Barbara Masson had a very English elegance and the face you see in society magazines: lean, high cheekbones, a slightly large mouth and very good teeth. That sort ages well, and the silver in her long fair hair suited her. She could have worn pearls to hose out the pig-sty and not look overdressed.

"What special things?" Agnes prompted.

"Oh, two of his newest suits and his favourite ties – quite a lot of them, I thought, and his new shoes and to be sure to bring his best cuff-links. And he wanted the two little cameras. It all sounded rather grand for a two-day jaunt, but I didn't suspect anything." Her voice was a Knightsbridge flute that frequently hit awoid fortissimo.

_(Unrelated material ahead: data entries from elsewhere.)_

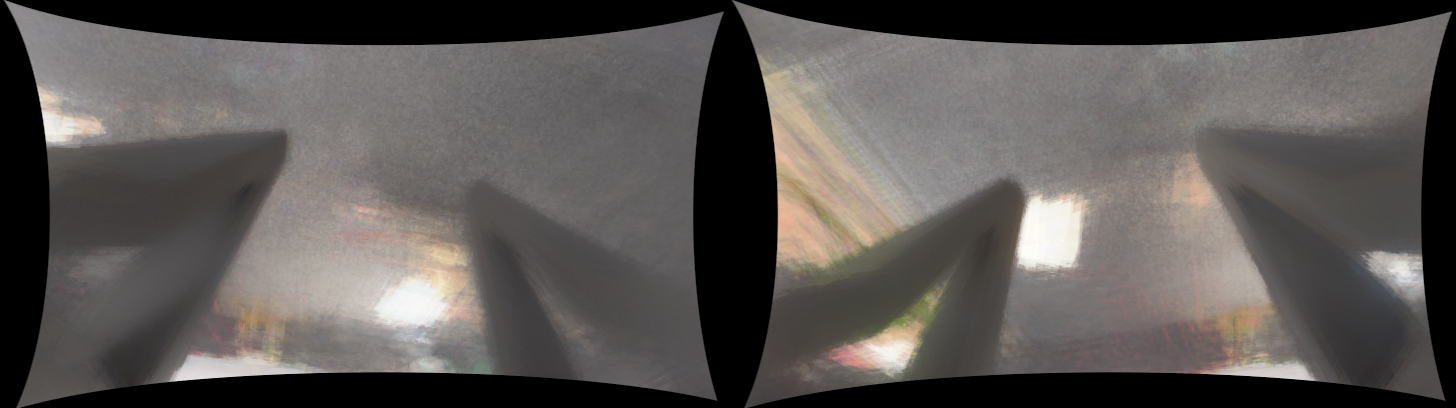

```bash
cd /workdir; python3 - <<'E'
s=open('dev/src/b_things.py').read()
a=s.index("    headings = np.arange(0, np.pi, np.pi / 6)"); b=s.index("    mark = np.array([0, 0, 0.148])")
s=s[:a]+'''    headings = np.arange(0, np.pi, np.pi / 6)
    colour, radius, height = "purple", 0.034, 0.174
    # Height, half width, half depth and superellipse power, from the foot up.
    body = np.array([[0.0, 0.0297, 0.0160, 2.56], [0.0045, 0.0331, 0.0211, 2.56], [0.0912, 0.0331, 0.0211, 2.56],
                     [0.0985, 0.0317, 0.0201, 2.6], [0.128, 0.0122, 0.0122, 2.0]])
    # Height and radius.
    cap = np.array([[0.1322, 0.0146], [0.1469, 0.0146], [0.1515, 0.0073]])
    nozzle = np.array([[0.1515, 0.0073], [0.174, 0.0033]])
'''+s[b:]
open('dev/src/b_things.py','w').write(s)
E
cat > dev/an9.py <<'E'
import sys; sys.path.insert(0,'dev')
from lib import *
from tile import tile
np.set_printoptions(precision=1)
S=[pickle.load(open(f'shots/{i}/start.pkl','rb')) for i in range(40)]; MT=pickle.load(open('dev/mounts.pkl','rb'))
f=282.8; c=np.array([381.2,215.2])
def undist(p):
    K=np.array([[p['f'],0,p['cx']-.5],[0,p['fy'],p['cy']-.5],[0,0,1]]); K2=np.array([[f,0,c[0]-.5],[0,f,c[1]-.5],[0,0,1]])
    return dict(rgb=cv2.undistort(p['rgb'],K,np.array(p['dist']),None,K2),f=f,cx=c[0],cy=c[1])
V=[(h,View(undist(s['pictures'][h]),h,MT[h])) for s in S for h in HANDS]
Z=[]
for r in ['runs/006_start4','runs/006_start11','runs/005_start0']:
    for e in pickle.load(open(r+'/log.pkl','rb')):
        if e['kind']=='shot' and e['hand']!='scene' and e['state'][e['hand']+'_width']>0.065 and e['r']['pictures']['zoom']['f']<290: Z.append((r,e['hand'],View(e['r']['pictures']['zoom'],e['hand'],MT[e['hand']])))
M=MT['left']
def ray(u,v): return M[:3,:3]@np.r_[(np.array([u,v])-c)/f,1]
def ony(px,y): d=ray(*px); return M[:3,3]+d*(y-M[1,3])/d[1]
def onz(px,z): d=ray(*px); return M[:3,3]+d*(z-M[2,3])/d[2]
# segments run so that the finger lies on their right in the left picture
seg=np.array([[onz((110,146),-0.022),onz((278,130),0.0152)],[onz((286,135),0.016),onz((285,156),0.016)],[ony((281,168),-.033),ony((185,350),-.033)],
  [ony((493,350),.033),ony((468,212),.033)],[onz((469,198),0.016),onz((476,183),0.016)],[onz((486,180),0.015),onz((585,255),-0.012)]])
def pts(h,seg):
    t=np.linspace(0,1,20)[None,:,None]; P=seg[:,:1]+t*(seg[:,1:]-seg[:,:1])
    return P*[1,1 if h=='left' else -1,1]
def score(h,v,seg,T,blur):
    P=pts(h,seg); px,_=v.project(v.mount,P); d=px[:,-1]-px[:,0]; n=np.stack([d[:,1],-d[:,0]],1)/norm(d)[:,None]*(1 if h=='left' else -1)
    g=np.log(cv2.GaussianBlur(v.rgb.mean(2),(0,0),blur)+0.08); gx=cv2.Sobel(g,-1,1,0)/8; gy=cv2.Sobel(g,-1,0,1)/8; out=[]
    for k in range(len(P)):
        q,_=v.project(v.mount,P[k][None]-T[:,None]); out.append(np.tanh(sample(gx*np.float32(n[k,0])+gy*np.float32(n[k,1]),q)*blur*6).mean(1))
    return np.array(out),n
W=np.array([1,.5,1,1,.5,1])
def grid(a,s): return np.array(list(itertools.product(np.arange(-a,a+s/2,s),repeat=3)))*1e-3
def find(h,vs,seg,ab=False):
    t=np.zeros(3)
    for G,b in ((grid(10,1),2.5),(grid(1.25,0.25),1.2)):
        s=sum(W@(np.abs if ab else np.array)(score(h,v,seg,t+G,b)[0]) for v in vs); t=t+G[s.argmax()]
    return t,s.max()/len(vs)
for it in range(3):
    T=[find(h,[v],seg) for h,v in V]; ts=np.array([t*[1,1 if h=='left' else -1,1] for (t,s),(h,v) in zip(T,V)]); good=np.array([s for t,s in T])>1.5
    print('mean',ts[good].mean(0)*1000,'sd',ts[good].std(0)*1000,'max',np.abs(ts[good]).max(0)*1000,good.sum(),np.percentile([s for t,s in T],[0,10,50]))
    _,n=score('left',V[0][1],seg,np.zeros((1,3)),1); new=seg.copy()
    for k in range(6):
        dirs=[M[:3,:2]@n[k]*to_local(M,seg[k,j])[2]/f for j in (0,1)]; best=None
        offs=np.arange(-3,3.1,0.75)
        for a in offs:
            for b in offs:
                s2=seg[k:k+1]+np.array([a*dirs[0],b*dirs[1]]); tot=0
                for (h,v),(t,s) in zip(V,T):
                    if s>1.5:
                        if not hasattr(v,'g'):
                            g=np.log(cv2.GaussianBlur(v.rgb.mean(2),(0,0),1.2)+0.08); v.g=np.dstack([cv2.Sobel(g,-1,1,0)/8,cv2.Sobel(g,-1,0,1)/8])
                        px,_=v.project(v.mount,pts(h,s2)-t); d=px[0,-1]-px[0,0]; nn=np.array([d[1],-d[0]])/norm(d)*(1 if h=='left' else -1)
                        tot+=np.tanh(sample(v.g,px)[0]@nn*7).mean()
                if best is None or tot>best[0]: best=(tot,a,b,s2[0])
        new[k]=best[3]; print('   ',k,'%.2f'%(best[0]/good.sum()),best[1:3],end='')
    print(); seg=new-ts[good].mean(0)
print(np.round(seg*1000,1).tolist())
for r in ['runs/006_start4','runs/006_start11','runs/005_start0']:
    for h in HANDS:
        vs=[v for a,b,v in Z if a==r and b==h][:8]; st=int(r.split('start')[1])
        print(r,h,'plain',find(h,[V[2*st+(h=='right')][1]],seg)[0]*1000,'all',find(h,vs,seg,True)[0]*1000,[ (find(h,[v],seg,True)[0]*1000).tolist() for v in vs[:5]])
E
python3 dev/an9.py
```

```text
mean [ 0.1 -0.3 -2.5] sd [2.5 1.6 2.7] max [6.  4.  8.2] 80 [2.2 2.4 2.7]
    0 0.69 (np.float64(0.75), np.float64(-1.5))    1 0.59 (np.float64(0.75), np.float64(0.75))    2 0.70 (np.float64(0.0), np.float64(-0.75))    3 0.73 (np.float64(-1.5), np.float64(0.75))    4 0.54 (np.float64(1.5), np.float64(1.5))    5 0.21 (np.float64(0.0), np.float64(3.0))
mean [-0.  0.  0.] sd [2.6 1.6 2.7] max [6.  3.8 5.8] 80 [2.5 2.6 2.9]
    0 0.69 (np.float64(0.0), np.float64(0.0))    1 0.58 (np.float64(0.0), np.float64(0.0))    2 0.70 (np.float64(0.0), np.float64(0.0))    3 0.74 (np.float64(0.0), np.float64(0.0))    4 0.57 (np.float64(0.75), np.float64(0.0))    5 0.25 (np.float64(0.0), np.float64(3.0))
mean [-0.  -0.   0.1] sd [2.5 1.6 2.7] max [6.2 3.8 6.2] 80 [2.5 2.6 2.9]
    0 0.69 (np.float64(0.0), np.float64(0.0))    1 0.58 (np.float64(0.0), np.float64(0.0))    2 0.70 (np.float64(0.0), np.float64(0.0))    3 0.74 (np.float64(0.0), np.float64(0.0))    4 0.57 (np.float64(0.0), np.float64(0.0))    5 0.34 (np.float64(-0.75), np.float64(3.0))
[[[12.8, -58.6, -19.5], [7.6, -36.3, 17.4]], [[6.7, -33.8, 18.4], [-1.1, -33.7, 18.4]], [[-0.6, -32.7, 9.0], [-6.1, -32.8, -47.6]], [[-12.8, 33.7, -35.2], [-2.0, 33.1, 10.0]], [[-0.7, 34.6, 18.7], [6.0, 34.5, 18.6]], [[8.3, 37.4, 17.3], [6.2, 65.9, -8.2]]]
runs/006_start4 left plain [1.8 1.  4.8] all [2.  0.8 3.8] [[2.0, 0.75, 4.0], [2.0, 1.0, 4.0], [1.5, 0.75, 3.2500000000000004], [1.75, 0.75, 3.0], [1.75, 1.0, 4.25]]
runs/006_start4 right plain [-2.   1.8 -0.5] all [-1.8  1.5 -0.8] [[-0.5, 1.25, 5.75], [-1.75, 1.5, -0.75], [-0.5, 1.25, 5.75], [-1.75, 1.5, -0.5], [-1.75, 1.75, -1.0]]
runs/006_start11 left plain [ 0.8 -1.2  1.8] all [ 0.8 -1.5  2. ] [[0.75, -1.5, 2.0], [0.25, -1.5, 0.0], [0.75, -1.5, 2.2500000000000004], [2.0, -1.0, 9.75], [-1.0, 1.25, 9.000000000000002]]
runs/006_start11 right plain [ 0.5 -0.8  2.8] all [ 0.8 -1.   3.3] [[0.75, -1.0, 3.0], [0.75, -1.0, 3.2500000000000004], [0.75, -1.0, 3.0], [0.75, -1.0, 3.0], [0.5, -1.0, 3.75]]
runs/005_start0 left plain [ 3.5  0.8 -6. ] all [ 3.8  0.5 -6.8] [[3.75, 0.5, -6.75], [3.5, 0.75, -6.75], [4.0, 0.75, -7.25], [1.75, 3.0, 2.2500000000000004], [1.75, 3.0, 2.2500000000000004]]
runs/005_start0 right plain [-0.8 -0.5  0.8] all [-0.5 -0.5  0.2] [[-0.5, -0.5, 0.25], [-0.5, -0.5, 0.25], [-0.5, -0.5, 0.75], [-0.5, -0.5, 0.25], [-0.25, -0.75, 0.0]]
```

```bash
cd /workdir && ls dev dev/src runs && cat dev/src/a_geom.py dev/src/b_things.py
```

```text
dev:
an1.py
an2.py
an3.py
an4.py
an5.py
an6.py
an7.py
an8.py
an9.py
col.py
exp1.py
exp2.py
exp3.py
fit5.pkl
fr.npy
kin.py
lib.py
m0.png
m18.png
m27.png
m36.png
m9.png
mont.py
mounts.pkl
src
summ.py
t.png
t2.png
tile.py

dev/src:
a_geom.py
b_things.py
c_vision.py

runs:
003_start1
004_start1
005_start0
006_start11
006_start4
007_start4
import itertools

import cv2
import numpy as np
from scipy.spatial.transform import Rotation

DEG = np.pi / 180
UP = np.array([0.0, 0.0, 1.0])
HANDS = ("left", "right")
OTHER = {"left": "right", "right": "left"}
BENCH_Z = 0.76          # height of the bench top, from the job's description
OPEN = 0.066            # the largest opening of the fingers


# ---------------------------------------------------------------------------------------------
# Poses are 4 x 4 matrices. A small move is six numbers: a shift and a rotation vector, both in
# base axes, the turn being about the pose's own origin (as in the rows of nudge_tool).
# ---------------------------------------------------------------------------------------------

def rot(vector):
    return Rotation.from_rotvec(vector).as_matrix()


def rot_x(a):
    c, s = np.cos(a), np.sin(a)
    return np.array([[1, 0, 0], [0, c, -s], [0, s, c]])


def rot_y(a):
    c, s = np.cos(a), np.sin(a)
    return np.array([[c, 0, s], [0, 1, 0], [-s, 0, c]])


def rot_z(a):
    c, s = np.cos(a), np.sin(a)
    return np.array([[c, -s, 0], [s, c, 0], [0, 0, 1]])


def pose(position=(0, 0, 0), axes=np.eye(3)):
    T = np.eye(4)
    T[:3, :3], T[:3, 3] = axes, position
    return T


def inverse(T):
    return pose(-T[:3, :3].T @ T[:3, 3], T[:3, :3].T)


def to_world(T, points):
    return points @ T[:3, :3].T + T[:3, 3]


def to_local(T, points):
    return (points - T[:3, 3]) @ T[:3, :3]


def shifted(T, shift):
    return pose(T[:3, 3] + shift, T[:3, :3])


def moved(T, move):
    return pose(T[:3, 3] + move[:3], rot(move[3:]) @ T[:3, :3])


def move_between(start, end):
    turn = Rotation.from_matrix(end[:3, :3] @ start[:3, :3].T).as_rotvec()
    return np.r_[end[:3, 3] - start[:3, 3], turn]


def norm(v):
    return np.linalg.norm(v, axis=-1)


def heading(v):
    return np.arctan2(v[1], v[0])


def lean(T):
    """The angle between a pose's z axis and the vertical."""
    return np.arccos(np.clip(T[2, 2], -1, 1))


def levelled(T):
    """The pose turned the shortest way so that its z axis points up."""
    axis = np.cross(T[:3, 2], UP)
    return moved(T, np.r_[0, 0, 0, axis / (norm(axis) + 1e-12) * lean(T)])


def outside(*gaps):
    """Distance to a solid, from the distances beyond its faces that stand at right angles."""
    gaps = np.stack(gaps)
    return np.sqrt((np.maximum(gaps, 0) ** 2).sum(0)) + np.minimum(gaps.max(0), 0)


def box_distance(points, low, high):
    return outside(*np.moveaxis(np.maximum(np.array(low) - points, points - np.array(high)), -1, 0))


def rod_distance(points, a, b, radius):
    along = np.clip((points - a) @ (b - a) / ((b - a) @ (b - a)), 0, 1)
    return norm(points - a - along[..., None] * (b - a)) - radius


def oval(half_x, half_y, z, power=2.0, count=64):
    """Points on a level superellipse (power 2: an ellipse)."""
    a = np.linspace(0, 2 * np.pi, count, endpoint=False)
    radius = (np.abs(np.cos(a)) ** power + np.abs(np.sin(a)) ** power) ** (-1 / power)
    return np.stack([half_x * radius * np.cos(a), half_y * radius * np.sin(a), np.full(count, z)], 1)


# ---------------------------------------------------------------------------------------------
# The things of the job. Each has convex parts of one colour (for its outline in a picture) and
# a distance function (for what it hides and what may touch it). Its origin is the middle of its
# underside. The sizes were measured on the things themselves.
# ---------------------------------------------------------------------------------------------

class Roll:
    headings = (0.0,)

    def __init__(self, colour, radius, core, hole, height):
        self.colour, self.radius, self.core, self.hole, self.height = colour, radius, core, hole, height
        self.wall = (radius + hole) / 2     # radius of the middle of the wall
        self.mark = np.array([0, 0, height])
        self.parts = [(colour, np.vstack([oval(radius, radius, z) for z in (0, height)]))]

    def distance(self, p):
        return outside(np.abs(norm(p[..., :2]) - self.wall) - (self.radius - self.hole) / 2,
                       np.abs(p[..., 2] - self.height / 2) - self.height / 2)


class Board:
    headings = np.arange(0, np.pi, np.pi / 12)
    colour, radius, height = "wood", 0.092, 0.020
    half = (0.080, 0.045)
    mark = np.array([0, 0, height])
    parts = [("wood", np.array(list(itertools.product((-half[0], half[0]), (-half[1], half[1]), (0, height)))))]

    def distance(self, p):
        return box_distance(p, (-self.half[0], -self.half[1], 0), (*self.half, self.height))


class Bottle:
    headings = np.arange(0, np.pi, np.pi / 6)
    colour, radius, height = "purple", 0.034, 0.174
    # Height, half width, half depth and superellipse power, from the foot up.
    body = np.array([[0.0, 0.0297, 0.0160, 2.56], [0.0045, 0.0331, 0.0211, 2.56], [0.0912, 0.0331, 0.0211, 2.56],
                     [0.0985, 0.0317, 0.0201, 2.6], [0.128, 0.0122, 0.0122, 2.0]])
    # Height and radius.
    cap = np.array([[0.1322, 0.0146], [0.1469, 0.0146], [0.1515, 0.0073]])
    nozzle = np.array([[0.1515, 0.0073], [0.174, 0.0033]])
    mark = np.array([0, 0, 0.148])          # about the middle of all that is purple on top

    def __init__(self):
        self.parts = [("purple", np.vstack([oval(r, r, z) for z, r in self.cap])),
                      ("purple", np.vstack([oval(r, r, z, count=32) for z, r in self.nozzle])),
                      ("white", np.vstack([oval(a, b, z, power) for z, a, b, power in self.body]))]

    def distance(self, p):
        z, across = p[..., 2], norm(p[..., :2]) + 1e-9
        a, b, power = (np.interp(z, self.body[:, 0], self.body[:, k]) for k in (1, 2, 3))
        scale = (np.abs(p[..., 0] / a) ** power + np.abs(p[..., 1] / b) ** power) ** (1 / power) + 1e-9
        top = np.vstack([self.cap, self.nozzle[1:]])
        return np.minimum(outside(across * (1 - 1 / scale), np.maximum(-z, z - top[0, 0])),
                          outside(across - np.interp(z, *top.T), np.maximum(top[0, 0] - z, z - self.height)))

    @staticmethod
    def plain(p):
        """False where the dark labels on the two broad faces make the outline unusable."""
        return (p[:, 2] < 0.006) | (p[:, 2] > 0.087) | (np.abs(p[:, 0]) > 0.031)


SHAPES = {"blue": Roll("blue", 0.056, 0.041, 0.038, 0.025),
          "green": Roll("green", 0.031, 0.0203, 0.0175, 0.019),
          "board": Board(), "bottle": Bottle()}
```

"Two cameras?" Agnes asked. But of course Masson would need two, no professional dared trust only one. And he had certainly been a professional photographer.

"Yes, one of them was mine, he gave me it. But I never really liked it. It was too small and fiddly. He borrowed it sometimes."

"So you took both."

"That's right. Well, when I got to Heathrow, he gave me a new passport. It had my picture in it, I don't know where he got that, and it said I was Margaret Franklin. I'd never seen it before, of course, but it had quite a lot of stamps and visas in it as if I'd got to all these places." She lifted her head to stare at Agnes. "I thought it was the service who'd done it, but it must have really been them? "

"They're good at their job."

"Yes." It was a sigh. Mrs Masson let her head fall back. "Actually, I was quite excited, being somebody else, somebody unreal. A bit like taking over from Sarah Bernhardt and making an absolute wow of it." She giggled and waved an arm in a gesture slightly unstrung by vermouth and tranquilisers and probably lack of sleep. An empty glass thumped onto the carpet but didn't break. Nobody moved.

"We put up at a hotel down in the old city, but it was a modern hotel. We didn't get there until after dinner but it didn't really matter because we'd had one of those ucky airline meals. You have to eat them because there's nothing else to do on an aeroplane except get sloshed. Rex said he had to go out just to make a contact. He was gone, oh, about three-quarters of an hour when he came back he said he'd arranged a chauffeur-driven car for us to go sight-seeing the next morning. I thought that was a bit odd because Vienna was full of snow so heaven knows what it would be like outside. But at least we wouldn't be doing the driving and the service was paying, so… In the morning he told me."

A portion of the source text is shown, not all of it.